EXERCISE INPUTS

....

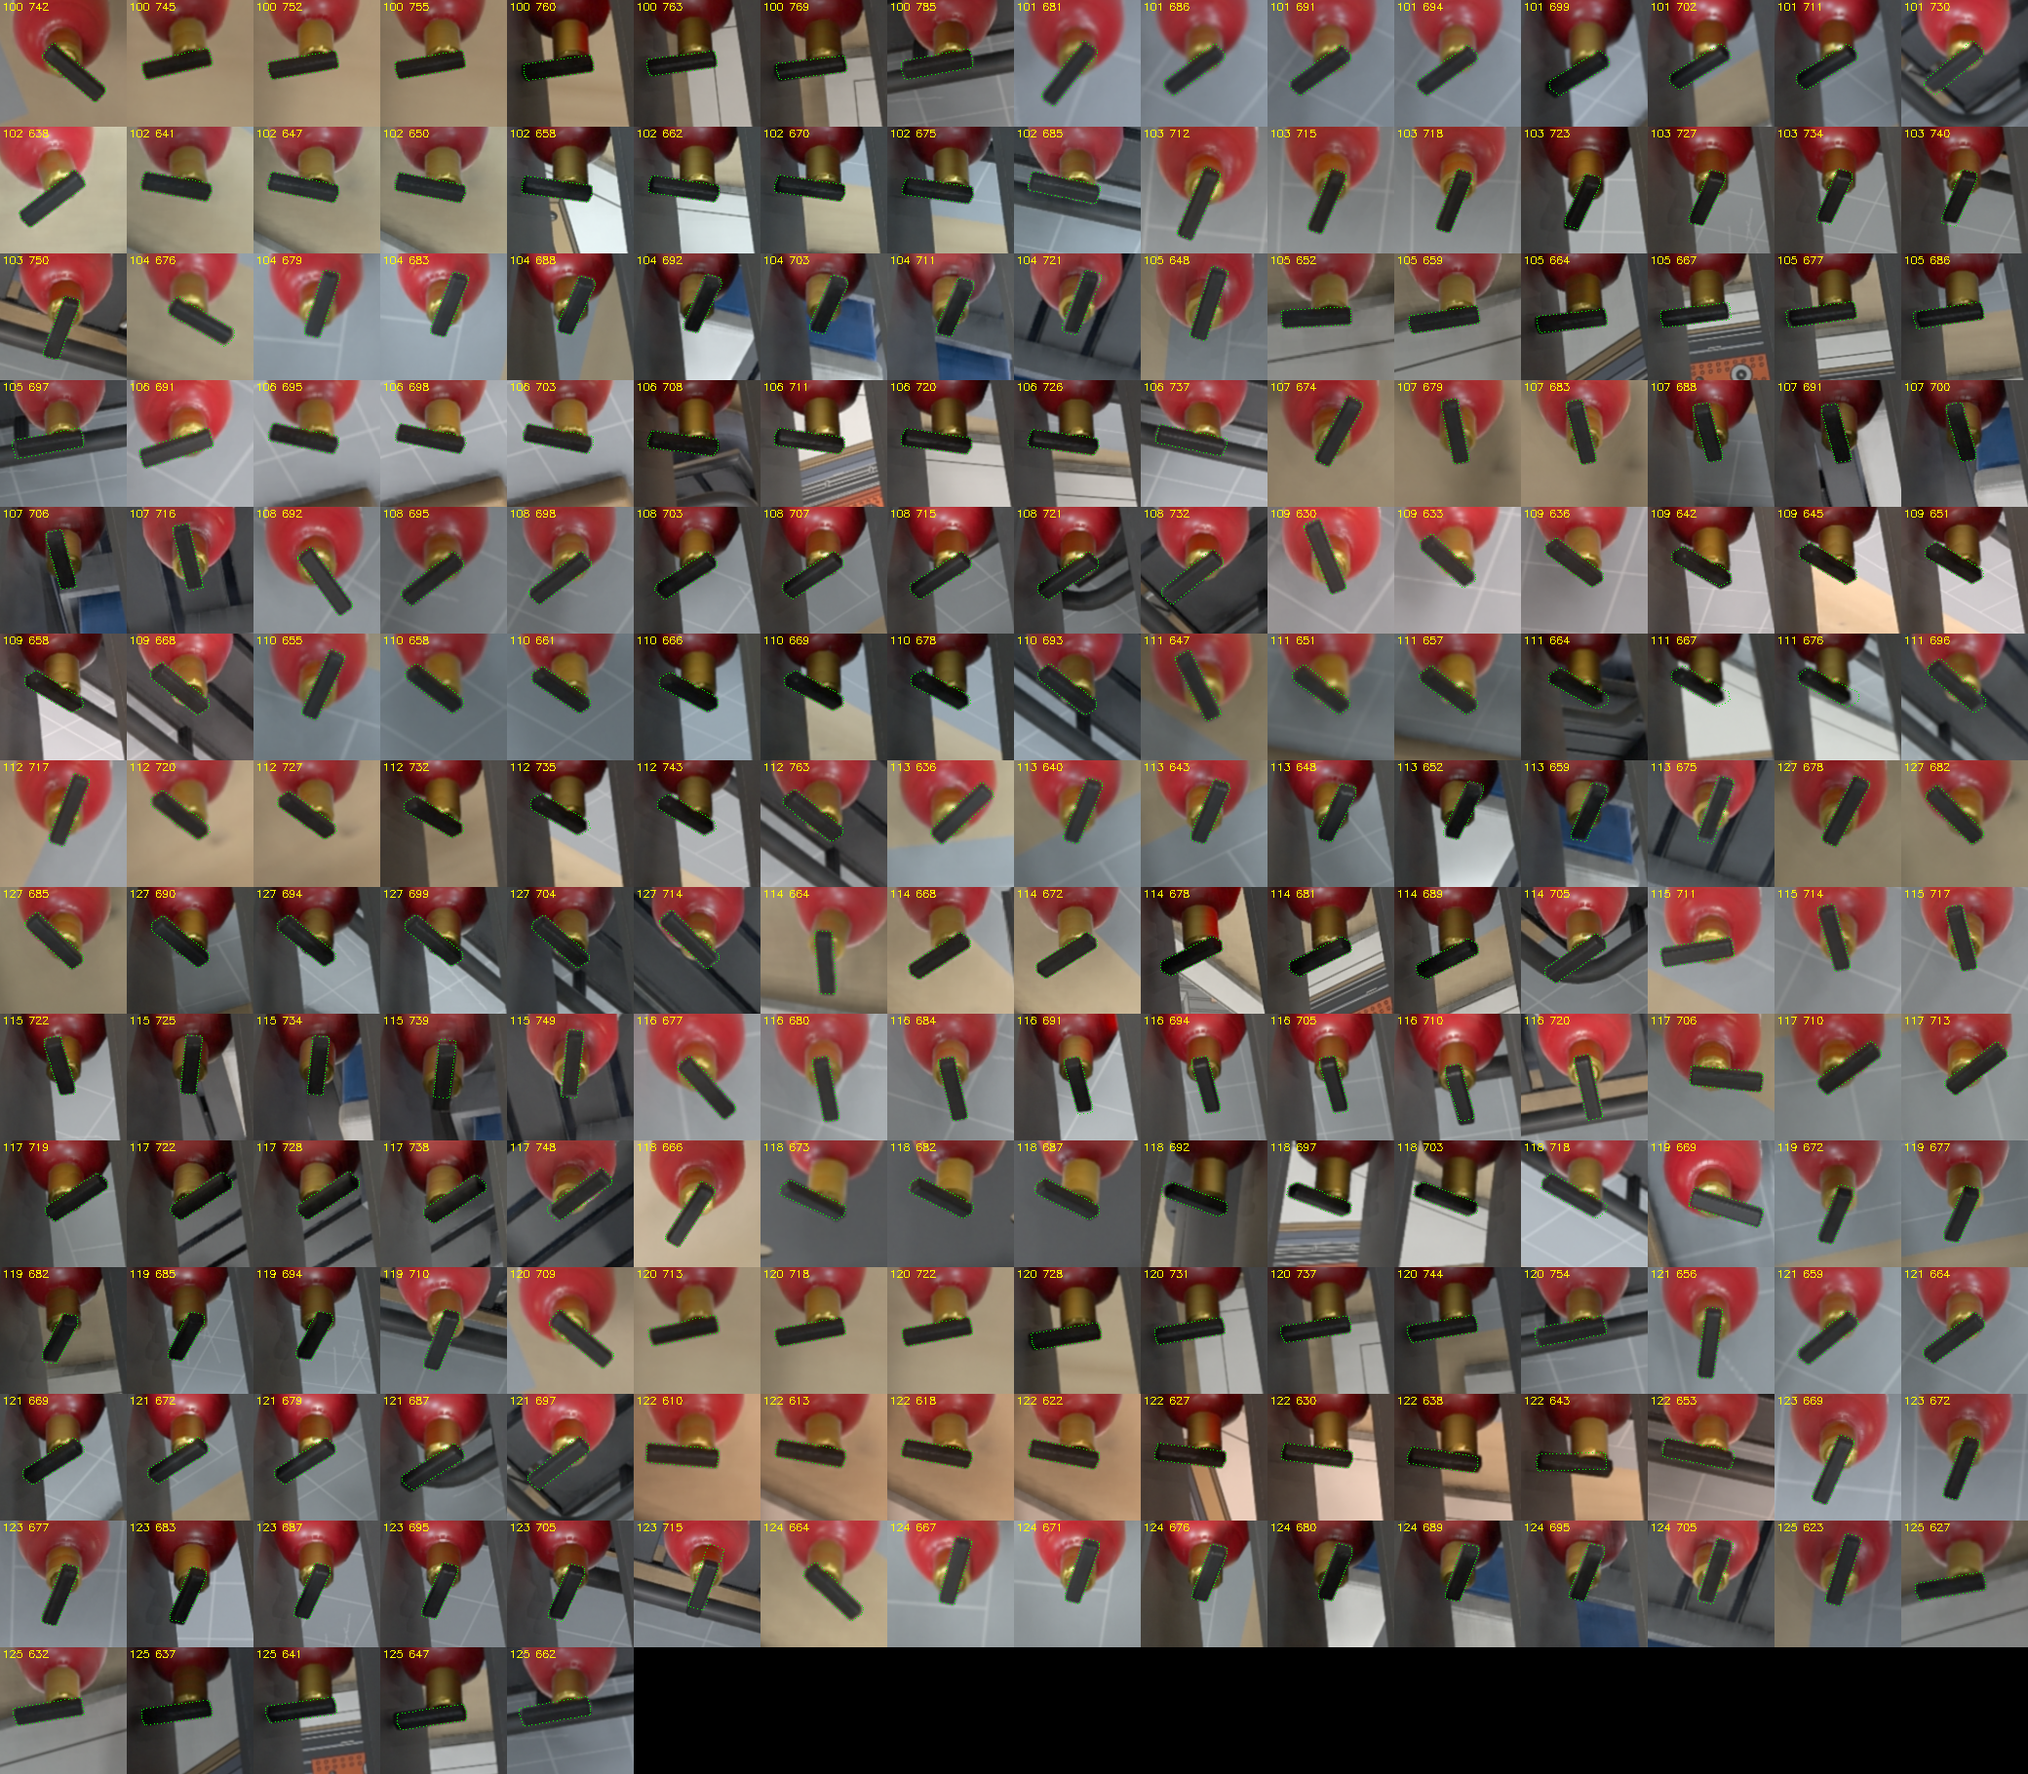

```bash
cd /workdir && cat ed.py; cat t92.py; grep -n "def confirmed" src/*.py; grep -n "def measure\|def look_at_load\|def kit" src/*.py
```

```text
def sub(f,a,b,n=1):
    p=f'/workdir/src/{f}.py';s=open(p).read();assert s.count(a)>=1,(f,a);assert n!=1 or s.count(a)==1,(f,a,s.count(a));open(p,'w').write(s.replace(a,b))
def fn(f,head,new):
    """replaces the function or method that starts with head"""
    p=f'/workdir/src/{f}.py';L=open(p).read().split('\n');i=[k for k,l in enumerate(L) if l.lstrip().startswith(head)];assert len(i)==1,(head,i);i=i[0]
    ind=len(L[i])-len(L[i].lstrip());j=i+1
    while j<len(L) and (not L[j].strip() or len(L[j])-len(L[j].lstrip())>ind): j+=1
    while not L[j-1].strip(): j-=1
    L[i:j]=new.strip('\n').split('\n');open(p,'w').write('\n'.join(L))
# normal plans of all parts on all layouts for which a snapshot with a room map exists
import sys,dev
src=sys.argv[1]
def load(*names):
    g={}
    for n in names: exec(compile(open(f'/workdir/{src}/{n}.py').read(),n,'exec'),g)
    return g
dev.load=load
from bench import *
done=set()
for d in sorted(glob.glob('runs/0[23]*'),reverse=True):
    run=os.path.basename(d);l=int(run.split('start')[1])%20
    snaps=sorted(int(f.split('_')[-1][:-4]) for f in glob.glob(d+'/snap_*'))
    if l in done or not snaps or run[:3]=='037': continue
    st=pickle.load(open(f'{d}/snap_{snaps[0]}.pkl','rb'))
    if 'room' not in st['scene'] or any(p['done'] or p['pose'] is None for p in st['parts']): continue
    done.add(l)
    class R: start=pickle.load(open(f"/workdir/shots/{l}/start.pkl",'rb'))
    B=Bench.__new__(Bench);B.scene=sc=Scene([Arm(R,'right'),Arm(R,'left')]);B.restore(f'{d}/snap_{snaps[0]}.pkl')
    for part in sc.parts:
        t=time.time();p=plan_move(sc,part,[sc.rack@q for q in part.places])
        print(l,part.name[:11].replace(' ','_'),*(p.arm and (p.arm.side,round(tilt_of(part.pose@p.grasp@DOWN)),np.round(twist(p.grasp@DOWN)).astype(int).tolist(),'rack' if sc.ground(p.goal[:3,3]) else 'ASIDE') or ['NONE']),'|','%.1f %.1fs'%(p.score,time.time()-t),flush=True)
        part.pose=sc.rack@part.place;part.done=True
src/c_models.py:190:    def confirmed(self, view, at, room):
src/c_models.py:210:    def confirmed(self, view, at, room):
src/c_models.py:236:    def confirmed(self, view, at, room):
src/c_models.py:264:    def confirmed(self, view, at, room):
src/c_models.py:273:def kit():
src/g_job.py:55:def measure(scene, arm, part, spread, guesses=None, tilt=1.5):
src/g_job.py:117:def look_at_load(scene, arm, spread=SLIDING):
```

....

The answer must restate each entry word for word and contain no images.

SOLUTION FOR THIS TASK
```bash
cd /workdir && cat ed.py; cat t92.py; grep -n "def confirmed" src/*.py; grep -n "def measure\|def look_at_load\|def kit" src/*.py
```

```text
def sub(f,a,b,n=1):
    p=f'/workdir/src/{f}.py';s=open(p).read();assert s.count(a)>=1,(f,a);assert n!=1 or s.count(a)==1,(f,a,s.count(a));open(p,'w').write(s.replace(a,b))
def fn(f,head,new):
    """replaces the function or method that starts with head"""
    p=f'/workdir/src/{f}.py';L=open(p).read().split('\n');i=[k for k,l in enumerate(L) if l.lstrip().startswith(head)];assert len(i)==1,(head,i);i=i[0]
    ind=len(L[i])-len(L[i].lstrip());j=i+1
    while j<len(L) and (not L[j].strip() or len(L[j])-len(L[j].lstrip())>ind): j+=1
    while not L[j-1].strip(): j-=1
    L[i:j]=new.strip('\n').split('\n');open(p,'w').write('\n'.join(L))
# normal plans of all parts on all layouts for which a snapshot with a room map exists
import sys,dev
src=sys.argv[1]
def load(*names):
    g={}
    for n in names: exec(compile(open(f'/workdir/{src}/{n}.py').read(),n,'exec'),g)
    return g
dev.load=load
from bench import *
done=set()
for d in sorted(glob.glob('runs/0[23]*'),reverse=True):
    run=os.path.basename(d);l=int(run.split('start')[1])%20
    snaps=sorted(int(f.split('_')[-1][:-4]) for f in glob.glob(d+'/snap_*'))
    if l in done or not snaps or run[:3]=='037': continue
    st=pickle.load(open(f'{d}/snap_{snaps[0]}.pkl','rb'))
    if 'room' not in st['scene'] or any(p['done'] or p['pose'] is None for p in st['parts']): continue
    done.add(l)
    class R: start=pickle.load(open(f"/workdir/shots/{l}/start.pkl",'rb'))
    B=Bench.__new__(Bench);B.scene=sc=Scene([Arm(R,'right'),Arm(R,'left')]);B.restore(f'{d}/snap_{snaps[0]}.pkl')
    for part in sc.parts:
        t=time.time();p=plan_move(sc,part,[sc.rack@q for q in part.places])
        print(l,part.name[:11].replace(' ','_'),*(p.arm and (p.arm.side,round(tilt_of(part.pose@p.grasp@DOWN)),np.round(twist(p.grasp@DOWN)).astype(int).tolist(),'rack' if sc.ground(p.goal[:3,3]) else 'ASIDE') or ['NONE']),'|','%.1f %.1fs'%(p.score,time.time()-t),flush=True)
        part.pose=sc.rack@part.place;part.done=True
src/c_models.py:190:    def confirmed(self, view, at, room):
src/c_models.py:210:    def confirmed(self, view, at, room):
src/c_models.py:236:    def confirmed(self, view, at, room):
src/c_models.py:264:    def confirmed(self, view, at, room):
src/c_models.py:273:def kit():
src/g_job.py:55:def measure(scene, arm, part, spread, guesses=None, tilt=1.5):
src/g_job.py:117:def look_at_load(scene, arm, spread=SLIDING):
```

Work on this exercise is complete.